Of course, as the majority concluded and as I agree, partition is the very thing that Code § 8.01-81 does not permit in this situation. Thus, the trial court was wrong to conclude that Chosar had “an adequate remedy.”

With regard to the issue of trespass and waste, I would consider the totality of the circumstances, including the fact that coal can be enjoyed only through extraction and is valuable only as a result of extraction. See 1 Kuntz, A Treatise on the Law of Oil and Gas § 5.3 (1987). Moreover, I would consider the fact that an overwhelming majority of the interest holders want to mine yet are prohibited from partitioning the property. Then I would adopt a rule such as that which is said to be the majority rule regarding extraction of oil and gas:* “Under the rule which is applied in the majority of states which have decisions on the point, a cotenant in the fee may enter to explore for and produce oil and gas without consent of his cotenants. He must, however, account to his cotenants for their proportionate share of production.” Id. (citations omitted) (emphasis added) . By such rule, in the special class of cases represented by the instant appeal, I would undertake to prevent a tyranny of the minority interest holders. Without such a rule, the majority’s interest in otherwise valuable mineral rights could be absolutely destroyed on the whim of one recalcitrant co-owner.

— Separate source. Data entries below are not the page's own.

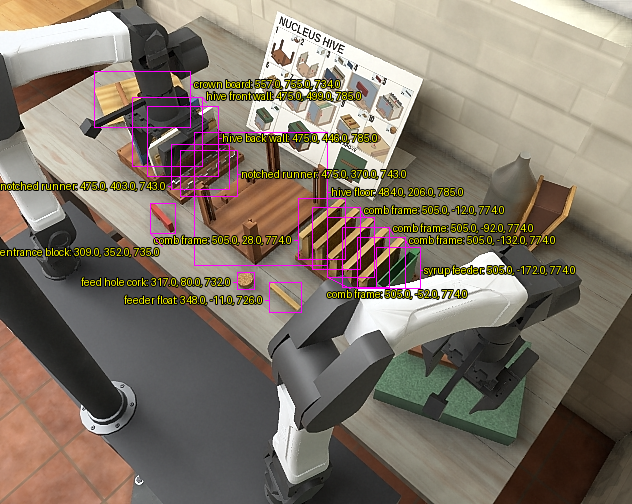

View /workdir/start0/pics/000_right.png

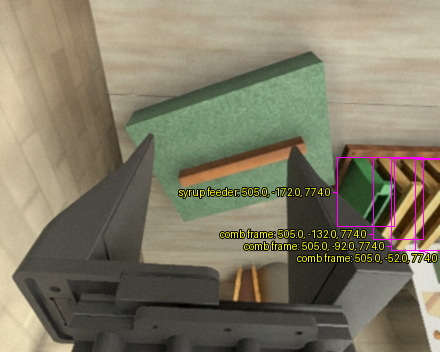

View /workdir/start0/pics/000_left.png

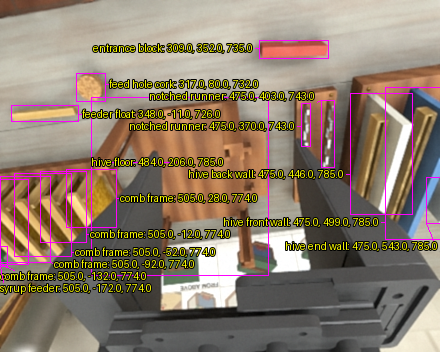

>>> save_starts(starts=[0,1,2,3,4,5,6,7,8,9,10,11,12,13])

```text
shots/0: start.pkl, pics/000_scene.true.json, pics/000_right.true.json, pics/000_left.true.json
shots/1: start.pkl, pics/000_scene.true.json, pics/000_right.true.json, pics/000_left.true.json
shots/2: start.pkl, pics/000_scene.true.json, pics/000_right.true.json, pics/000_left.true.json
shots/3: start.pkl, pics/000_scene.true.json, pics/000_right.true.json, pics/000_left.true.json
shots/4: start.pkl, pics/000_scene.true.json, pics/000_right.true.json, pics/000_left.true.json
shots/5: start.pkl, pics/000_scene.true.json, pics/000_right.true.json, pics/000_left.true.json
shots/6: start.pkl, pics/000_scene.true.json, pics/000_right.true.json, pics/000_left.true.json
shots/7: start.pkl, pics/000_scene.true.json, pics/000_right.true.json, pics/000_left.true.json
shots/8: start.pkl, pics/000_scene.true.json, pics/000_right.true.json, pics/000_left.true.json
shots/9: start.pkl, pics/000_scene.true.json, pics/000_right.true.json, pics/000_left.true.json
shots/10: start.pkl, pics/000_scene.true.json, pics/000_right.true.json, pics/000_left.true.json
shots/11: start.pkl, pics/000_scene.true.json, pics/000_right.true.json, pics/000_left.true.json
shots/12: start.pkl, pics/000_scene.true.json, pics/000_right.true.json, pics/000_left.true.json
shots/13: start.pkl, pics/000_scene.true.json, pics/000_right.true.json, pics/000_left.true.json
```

*670The portion of the majority opinion which concerns the haulage issue does not even address the issue which was presented to this Court. That issue is whether Chosar trespassed upon its own property when it transported a third party’s coal through passageways located in the Willis tract. The facts are that the haulage does nothing to damage the mineral estate.

I cannot understand, and the majority does not explain, how a co-owner of property can trespass on his own property simply by moving through that property. The haulage issue does not involve a question of entering the property to commit waste. Hauling coal through tunnels is not the same as removing coal from the property. The theory of trespass in the context of waste is that not even a co-owner of property will be permitted to enter the property to commit waste. In that limited situation, the law says that even the co-owner has no right to be on the property. But where no act of waste is being committed, the co-owner’s original rights to enter his property will obtain.

The majority has, by brute force, simply declared that because it was waste to extract coal in the first instance, it is trespass to move through the tunnels created by the original extraction even if no more extraction is being done. I disagree with the first proposition. But even if it were true, the second proposition does not follow from the first. I would reverse the judgment of the trial court on both issues.

Although the rule I would adopt derives from the law of oil and gas, which substances have characteristics different from coal, it is noteworthy that the Dotson decision was itself based on oil and gas principles. See Dotson, 197 Va. at 679, 90 S.E.2d at 787.